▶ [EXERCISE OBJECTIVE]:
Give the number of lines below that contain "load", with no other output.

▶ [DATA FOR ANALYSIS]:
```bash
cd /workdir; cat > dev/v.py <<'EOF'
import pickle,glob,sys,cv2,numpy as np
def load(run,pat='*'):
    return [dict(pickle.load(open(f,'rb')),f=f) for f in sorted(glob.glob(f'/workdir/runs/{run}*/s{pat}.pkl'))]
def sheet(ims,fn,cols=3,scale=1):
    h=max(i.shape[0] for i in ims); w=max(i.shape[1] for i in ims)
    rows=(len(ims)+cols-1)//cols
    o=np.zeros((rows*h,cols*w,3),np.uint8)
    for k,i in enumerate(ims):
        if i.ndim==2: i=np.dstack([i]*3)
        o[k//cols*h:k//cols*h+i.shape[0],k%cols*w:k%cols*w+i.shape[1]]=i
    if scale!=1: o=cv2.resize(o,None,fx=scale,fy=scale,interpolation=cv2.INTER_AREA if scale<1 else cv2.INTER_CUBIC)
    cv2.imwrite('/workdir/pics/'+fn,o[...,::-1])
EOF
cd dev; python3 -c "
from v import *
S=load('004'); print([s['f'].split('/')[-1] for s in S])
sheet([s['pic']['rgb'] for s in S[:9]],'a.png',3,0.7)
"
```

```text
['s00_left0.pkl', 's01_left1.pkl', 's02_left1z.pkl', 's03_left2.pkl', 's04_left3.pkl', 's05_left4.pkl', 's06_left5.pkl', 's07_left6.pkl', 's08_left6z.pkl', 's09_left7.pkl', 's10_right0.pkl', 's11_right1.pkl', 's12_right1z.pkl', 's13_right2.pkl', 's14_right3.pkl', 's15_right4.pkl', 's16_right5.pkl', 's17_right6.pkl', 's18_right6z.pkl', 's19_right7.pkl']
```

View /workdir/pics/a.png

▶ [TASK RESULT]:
3